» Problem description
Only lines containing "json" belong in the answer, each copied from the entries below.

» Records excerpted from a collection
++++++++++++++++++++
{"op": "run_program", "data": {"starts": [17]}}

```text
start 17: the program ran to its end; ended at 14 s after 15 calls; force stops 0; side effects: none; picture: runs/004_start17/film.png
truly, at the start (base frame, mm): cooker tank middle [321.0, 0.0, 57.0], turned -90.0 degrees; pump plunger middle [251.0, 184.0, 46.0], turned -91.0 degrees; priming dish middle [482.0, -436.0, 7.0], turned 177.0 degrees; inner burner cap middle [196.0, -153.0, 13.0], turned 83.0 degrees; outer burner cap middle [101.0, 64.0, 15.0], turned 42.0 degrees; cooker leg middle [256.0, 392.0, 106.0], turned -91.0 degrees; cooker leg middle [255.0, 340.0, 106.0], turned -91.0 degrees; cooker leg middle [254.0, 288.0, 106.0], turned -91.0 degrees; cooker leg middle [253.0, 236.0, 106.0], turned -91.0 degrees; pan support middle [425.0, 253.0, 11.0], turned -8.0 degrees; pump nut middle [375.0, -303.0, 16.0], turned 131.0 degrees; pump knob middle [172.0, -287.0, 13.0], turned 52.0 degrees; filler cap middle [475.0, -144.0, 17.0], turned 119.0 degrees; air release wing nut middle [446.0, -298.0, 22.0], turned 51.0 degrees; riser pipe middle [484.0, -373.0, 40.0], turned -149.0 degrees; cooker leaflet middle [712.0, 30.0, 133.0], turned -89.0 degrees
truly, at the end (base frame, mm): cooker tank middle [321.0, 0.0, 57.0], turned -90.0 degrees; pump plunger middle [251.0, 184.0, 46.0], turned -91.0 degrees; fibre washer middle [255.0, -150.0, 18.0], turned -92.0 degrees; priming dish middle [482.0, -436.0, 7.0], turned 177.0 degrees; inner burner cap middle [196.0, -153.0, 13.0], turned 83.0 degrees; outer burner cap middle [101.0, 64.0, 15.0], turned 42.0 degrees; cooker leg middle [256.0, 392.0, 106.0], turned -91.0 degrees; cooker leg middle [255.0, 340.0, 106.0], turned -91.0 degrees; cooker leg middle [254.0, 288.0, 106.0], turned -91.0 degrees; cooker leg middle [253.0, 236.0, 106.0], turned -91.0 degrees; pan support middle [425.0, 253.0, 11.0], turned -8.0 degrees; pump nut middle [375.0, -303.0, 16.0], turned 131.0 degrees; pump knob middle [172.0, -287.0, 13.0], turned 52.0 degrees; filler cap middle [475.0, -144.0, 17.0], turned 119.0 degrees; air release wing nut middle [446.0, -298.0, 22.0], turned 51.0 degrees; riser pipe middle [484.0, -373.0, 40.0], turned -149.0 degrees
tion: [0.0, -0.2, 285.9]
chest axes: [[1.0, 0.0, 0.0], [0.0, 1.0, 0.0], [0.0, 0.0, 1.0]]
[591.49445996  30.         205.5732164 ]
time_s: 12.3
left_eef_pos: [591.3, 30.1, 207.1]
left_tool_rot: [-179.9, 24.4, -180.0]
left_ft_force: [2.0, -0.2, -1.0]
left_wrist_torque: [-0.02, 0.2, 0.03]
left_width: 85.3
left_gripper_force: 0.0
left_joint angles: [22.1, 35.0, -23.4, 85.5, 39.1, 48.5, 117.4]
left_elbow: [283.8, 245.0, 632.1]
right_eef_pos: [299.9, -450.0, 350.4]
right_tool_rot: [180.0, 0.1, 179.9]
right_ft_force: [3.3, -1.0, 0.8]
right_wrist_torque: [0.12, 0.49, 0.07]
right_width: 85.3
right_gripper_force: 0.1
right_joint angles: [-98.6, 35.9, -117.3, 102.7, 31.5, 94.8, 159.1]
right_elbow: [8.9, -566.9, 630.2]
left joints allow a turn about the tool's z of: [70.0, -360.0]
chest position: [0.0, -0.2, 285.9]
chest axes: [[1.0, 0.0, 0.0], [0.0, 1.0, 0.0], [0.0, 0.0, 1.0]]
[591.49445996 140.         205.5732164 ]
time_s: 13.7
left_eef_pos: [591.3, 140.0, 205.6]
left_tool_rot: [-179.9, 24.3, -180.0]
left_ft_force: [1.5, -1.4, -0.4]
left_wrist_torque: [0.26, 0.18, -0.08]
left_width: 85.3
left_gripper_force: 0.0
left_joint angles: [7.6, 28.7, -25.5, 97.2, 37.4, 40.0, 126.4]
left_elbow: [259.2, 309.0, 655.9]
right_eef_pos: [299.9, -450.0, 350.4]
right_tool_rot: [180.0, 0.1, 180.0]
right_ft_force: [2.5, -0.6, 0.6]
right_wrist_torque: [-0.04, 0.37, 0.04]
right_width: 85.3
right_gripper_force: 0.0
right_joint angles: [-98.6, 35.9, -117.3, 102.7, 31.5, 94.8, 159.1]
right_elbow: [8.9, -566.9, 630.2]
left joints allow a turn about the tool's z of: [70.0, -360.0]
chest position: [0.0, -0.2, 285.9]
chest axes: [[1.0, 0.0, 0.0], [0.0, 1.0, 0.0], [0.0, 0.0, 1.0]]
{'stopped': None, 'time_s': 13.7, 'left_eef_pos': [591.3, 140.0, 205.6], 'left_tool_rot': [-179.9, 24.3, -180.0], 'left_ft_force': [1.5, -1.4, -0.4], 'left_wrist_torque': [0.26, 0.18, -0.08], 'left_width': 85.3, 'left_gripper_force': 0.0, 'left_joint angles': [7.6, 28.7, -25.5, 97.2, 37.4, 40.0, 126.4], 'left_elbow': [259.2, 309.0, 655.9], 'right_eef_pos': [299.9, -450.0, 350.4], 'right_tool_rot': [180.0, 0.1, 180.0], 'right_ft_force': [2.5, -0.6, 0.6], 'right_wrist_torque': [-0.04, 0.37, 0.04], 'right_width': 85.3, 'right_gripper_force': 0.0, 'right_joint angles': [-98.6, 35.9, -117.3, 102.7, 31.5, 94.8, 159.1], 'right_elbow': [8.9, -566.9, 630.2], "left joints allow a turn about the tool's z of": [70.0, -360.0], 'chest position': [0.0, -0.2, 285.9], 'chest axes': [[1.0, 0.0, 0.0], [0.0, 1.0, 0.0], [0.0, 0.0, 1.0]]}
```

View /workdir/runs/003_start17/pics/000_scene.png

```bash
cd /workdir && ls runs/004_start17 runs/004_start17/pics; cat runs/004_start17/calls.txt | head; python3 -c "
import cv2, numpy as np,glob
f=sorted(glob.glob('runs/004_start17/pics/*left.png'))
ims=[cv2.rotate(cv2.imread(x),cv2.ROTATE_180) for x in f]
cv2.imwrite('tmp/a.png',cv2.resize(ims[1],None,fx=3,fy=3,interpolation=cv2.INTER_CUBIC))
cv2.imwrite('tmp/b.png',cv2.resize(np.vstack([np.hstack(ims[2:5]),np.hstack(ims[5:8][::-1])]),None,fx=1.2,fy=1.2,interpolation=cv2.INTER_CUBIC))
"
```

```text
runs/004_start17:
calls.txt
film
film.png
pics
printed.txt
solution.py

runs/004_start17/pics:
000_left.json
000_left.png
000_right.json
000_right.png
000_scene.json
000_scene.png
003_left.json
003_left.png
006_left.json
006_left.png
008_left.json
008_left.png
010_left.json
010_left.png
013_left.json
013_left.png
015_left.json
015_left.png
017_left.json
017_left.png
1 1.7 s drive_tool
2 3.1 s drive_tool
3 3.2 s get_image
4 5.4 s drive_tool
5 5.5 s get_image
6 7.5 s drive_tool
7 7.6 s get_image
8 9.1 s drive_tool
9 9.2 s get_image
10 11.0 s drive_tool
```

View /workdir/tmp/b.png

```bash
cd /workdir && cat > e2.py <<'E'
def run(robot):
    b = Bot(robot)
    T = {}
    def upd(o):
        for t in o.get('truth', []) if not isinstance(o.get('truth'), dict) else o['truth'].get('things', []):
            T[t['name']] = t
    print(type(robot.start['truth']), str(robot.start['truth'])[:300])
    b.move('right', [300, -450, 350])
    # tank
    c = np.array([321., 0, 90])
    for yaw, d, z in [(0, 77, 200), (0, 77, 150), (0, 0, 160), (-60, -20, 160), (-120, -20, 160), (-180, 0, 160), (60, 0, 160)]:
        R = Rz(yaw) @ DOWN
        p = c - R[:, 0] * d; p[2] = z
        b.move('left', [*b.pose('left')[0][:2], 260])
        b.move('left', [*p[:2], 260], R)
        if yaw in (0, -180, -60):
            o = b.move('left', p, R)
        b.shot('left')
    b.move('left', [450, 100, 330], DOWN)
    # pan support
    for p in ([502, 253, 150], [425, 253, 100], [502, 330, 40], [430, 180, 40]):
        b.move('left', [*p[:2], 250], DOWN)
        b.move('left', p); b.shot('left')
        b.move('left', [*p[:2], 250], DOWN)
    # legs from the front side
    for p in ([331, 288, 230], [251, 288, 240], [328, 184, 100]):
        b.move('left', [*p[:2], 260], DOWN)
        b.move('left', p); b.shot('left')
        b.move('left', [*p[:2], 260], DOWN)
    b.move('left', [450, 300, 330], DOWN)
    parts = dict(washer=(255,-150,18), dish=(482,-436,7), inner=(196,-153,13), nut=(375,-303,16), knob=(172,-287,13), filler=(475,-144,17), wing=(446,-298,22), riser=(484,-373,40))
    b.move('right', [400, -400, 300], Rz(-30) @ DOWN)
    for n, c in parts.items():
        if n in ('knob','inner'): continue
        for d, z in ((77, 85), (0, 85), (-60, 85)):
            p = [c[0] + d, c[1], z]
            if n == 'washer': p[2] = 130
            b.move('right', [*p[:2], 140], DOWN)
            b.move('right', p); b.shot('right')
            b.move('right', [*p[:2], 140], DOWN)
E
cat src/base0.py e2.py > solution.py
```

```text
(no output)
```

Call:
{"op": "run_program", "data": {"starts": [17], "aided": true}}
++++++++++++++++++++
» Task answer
000_left.json
000_right.json
000_scene.json
003_left.json
006_left.json
008_left.json
010_left.json
013_left.json
015_left.json
017_left.json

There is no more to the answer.